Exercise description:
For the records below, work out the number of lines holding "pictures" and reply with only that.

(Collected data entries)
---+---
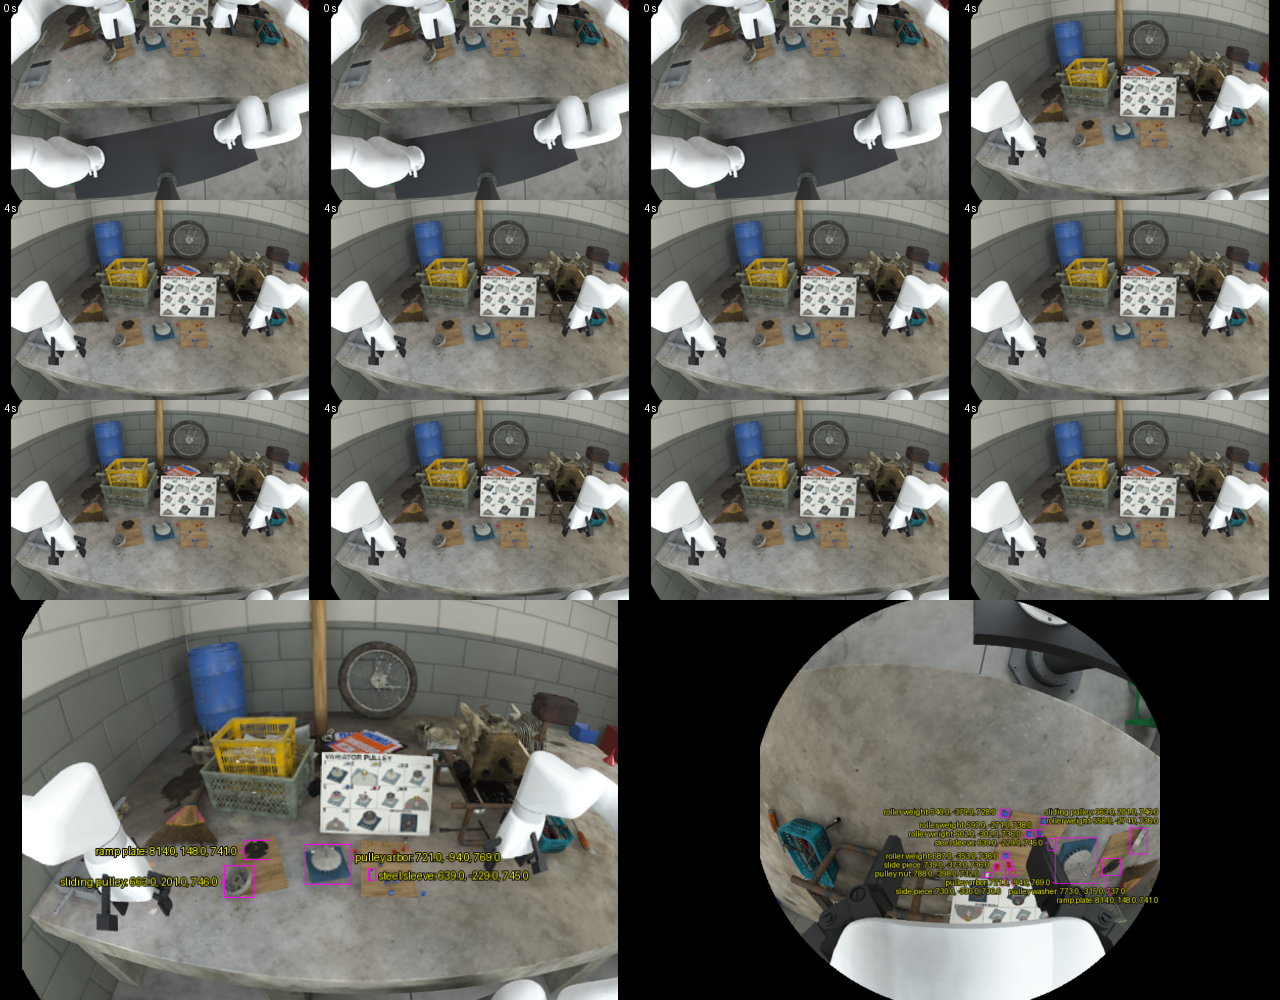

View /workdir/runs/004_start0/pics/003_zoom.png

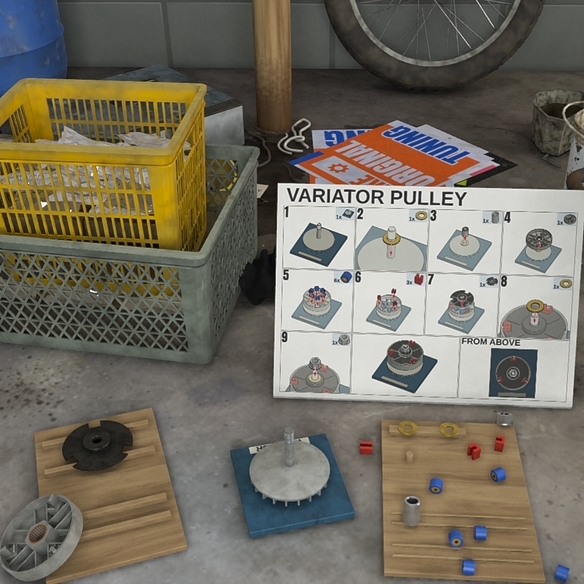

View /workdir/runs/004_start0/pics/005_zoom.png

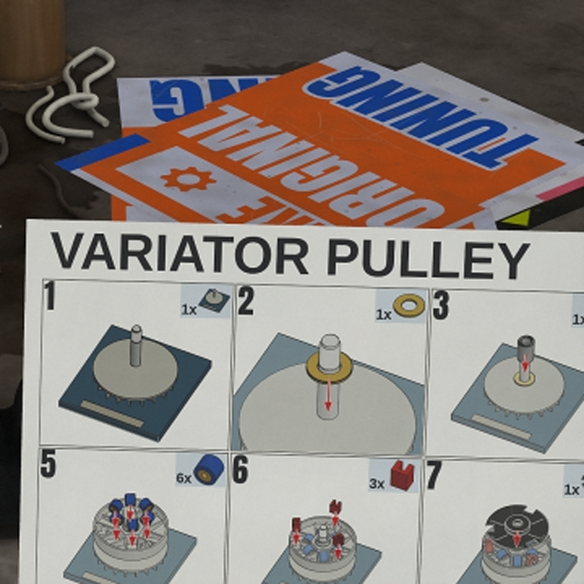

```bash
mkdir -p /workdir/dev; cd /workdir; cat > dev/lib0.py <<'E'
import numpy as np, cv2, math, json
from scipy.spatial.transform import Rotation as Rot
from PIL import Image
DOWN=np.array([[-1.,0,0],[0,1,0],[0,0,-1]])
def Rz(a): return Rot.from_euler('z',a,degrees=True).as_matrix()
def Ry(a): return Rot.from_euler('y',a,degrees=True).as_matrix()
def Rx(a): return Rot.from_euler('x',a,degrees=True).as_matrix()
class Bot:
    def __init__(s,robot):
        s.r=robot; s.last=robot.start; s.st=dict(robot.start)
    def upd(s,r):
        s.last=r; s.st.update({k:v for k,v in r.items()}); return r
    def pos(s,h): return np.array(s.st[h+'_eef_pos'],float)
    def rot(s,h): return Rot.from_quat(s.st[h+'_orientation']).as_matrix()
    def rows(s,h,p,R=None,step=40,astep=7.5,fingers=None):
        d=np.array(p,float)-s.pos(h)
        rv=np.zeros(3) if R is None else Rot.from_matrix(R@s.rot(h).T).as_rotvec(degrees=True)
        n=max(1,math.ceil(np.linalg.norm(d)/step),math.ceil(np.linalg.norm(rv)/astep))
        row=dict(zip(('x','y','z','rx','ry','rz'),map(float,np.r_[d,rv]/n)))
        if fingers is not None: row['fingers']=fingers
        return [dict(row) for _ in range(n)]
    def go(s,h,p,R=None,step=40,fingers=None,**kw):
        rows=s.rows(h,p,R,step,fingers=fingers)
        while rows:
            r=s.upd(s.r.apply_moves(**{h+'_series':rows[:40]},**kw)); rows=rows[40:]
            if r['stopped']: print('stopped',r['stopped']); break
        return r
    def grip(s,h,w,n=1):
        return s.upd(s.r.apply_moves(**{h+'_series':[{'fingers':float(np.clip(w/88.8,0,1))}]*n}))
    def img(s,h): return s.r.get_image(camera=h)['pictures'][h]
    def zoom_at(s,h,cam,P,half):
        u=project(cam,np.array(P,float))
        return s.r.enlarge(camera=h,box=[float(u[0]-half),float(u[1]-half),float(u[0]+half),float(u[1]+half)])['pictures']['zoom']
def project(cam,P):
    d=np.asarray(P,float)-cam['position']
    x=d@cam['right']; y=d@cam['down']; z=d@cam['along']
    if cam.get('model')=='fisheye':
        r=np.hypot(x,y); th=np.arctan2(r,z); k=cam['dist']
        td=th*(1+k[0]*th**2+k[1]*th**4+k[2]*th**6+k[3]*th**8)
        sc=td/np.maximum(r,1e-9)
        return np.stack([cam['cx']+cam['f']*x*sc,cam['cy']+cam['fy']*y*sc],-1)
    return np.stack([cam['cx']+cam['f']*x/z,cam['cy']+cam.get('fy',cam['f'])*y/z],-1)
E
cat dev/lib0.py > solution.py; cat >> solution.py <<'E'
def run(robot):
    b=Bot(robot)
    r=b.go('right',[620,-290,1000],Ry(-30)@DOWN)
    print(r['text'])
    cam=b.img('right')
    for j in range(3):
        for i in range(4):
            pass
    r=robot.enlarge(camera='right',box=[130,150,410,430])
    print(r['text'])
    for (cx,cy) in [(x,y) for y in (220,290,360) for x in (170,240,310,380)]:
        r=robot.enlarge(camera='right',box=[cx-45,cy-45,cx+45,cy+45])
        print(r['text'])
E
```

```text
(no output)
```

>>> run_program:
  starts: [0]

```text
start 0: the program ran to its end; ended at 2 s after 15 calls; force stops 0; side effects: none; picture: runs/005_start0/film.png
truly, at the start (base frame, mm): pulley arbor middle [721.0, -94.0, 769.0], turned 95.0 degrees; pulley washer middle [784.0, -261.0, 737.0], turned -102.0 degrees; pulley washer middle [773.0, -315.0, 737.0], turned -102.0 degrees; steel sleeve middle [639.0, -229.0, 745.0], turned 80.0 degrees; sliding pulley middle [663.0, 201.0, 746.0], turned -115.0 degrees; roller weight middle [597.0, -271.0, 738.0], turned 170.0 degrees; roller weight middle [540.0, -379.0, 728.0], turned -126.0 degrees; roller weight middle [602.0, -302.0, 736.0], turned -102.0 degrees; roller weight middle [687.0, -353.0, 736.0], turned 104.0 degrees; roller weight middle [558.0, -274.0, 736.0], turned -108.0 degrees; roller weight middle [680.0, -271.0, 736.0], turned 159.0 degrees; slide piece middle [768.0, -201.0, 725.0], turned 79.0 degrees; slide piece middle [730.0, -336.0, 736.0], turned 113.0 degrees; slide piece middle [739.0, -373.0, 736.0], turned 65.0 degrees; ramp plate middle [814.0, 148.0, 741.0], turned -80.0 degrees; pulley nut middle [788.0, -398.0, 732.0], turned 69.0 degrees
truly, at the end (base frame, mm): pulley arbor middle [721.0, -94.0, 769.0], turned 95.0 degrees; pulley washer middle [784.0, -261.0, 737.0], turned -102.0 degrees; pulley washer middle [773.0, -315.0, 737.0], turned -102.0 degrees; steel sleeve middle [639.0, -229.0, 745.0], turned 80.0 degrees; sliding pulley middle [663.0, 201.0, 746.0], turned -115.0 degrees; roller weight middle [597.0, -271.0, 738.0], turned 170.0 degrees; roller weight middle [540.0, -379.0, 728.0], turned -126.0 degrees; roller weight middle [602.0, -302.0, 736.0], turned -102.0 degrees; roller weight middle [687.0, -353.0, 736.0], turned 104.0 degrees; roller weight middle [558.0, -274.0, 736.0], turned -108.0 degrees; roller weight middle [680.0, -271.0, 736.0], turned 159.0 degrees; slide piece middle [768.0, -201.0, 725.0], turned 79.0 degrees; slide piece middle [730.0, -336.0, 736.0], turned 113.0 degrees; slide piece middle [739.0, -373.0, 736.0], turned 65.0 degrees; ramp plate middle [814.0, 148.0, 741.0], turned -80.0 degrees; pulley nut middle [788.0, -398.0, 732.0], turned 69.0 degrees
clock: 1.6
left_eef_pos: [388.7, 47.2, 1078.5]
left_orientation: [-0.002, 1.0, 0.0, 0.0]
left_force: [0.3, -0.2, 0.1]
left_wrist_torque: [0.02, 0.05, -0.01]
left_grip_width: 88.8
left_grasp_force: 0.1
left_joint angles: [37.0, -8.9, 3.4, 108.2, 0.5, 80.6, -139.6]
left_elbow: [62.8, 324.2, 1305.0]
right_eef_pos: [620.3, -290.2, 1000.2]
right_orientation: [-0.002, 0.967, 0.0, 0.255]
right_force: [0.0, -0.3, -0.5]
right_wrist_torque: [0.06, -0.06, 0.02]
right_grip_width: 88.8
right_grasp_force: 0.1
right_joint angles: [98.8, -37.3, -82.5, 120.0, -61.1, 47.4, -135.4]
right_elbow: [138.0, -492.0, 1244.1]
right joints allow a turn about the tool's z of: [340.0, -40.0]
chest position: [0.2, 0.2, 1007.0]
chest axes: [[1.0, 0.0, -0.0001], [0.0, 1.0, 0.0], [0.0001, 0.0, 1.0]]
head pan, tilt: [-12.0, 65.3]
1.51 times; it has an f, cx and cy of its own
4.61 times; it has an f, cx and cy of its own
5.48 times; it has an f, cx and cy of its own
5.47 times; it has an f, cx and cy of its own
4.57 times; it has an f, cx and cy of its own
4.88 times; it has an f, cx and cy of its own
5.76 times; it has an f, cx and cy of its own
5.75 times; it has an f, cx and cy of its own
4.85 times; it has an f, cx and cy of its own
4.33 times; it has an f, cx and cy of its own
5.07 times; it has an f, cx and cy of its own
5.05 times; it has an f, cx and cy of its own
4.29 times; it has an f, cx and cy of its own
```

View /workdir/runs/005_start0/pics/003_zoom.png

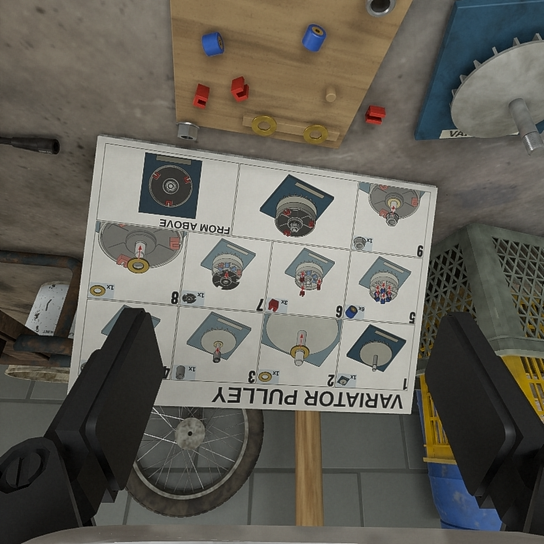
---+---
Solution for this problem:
2